É possível ensinar o fazer artístico? Esse é o questionamento que surge quando ouve-se o termo "mentoria artística". Uma tendência que ganhou força durante a pandemia - principalmente por meio de coaches - marca presença de modo intenso no mercado literário como um serviço oferecido a quem quer dar início a carreira.

"A mentoria nada mais é do que uma aula particular. Esse termo se torna popular na rede social, justamente na leva da questão de coaches. Então, ela ganha esses contornos", explica Wilson Júnior, professor de escrita literária. "Uma aula que pode ser especificamente sobre discussão de temas, orientação de obra, de discussão de texto", exemplifica Wilson, que também é o fundador da Editora Escambau.

O escritor cearense Mateus Lins destaca que a finalidade de uma mentoria de arte é "repassar técnicas e conhecimentos adquiridos por um artista com vivências no mercado da arte". Ele, que também é professor universitário, assegura que a formação é focada em "ensinar caminhos possíveis para a produção da arte".

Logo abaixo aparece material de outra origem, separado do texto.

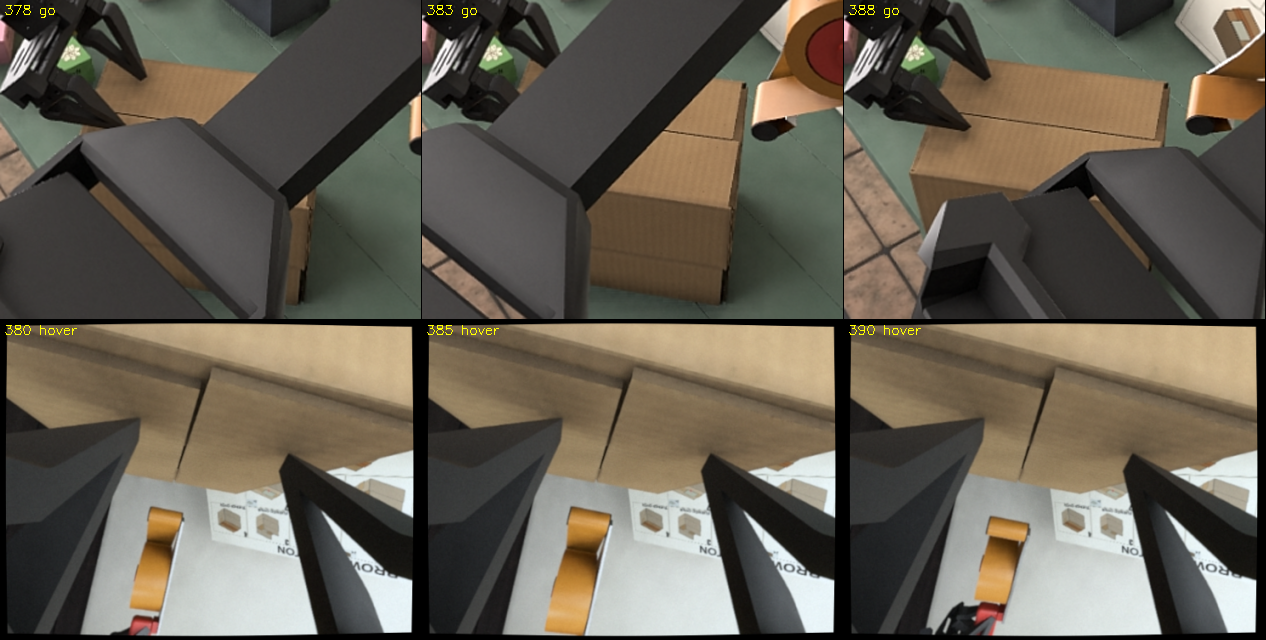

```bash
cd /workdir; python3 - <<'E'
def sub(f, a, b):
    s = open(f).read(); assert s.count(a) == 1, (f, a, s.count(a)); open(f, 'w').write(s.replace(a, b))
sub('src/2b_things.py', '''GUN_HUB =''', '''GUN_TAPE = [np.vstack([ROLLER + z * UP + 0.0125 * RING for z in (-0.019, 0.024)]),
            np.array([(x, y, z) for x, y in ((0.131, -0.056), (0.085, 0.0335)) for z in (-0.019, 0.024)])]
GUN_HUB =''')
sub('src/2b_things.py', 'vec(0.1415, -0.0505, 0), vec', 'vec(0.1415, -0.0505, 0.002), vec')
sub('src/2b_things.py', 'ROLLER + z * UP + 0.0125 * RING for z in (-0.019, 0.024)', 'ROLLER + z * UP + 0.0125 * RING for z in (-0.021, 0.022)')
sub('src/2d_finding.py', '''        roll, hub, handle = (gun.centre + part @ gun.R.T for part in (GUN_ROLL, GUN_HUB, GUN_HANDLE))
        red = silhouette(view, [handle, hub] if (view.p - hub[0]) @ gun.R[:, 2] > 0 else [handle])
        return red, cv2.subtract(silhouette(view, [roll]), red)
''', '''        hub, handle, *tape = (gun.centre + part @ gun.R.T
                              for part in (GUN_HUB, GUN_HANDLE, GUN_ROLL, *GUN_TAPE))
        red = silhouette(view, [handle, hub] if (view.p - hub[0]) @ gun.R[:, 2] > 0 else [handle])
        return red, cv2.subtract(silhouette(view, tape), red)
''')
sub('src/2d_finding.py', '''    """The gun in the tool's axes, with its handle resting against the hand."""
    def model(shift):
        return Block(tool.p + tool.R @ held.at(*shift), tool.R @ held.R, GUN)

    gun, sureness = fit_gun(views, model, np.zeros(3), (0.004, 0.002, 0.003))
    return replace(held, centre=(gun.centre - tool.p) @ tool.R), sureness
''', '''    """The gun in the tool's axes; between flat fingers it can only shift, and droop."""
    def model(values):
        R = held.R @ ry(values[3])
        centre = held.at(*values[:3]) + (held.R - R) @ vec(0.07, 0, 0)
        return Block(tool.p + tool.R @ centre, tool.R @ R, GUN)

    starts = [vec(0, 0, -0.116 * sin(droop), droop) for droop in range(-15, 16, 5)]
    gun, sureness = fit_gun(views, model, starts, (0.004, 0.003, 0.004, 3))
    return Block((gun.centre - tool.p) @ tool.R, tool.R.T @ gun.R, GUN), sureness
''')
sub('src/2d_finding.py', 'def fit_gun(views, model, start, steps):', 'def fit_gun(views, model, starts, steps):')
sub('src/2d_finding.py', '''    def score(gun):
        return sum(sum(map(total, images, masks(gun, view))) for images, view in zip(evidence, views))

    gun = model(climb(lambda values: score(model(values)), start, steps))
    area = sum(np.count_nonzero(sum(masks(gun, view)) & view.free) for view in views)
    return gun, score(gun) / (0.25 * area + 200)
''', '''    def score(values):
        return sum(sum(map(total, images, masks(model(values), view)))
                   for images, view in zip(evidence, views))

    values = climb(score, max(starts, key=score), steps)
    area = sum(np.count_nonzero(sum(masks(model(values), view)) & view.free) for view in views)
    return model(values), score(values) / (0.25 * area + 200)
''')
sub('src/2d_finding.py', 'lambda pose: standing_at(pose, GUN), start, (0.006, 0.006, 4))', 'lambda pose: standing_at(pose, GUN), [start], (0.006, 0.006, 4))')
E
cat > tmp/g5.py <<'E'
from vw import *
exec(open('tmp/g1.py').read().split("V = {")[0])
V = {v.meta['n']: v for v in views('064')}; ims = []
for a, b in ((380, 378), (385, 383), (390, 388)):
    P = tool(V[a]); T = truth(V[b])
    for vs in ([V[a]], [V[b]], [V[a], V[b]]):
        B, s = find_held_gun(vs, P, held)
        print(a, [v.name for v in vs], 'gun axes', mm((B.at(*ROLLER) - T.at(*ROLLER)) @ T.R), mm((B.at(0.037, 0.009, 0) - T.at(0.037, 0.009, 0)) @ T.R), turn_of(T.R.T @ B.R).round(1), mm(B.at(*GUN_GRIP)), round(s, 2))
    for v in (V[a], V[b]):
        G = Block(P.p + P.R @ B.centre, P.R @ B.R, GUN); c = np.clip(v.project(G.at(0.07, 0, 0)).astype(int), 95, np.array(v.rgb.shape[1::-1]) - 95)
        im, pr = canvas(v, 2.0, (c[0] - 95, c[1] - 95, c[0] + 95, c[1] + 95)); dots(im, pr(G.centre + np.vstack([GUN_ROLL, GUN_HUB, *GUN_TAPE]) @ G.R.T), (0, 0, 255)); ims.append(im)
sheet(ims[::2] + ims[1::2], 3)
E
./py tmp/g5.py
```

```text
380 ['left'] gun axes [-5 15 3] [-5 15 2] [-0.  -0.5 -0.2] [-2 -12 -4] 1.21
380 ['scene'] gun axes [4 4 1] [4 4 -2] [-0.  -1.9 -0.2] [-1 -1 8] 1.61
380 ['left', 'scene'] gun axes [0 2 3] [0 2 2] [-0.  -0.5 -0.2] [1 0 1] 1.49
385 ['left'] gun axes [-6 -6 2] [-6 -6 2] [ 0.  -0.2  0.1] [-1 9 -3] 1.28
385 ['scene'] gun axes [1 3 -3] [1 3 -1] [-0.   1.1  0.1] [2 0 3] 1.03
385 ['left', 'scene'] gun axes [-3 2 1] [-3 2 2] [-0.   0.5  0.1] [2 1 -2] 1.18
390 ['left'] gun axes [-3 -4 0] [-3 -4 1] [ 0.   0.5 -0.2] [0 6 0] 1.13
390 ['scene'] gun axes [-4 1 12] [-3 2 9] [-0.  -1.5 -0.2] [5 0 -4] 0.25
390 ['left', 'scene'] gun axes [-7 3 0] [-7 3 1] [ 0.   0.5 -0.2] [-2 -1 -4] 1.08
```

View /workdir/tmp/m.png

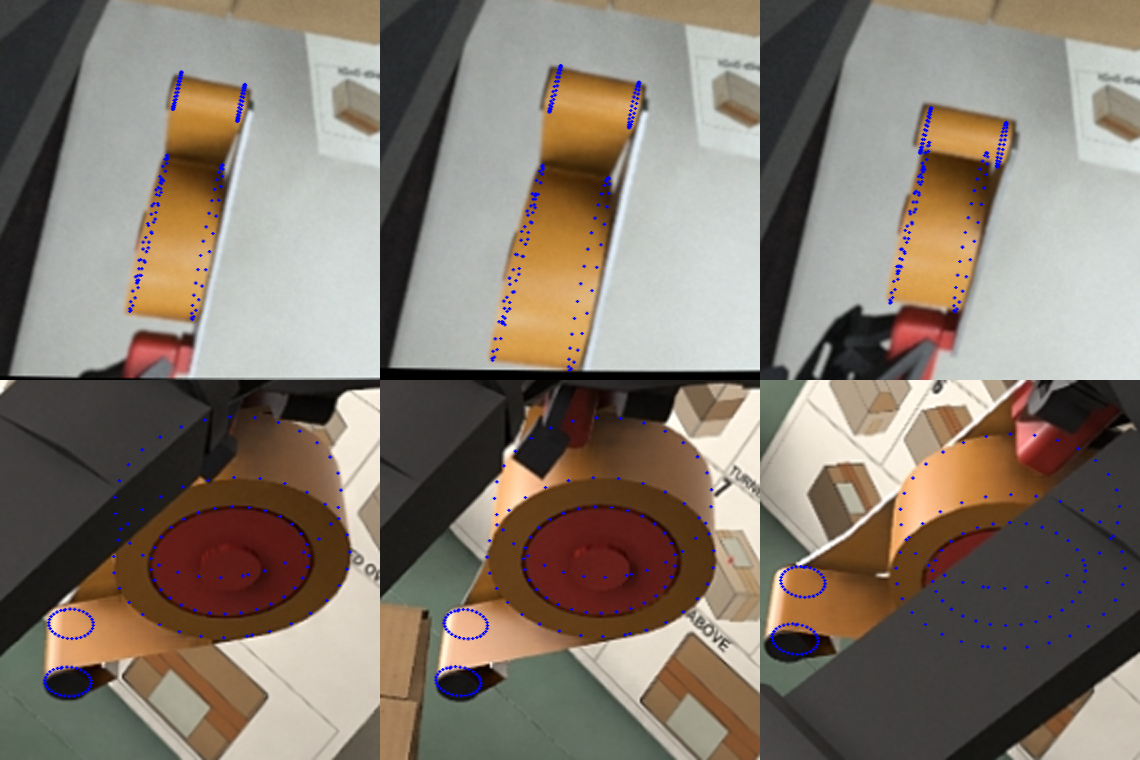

Wilson pontua, inclusive, que tratar a mentoria como algo desvinculado do ensino pode confundir a compreensão para quem esse serviço é ofertado. "Acho que o termo serve para cumprir uma função, que normalmente é mercadológica. Se você diz que é uma aula particular, ela se torna uma coisa mais banal e simples. Quando você chama de mentoria, e ganha esse contorno mais profissional, respeitoso, e aí você pode muitas vezes cobrar mais caro".

Para o professor de escrita, essa diferenciação através do preço a ser cobrado pelo serviço, pode se tornar problemática. "Eu acho que a mentoria no ensino artístico se torna um problema quando ela começa a vender sonhos, quando, por exemplo, um autor que alcançou um determinado status com sua carreira, promete no ensino dele que você vai alcançar esse mesmo lugar social".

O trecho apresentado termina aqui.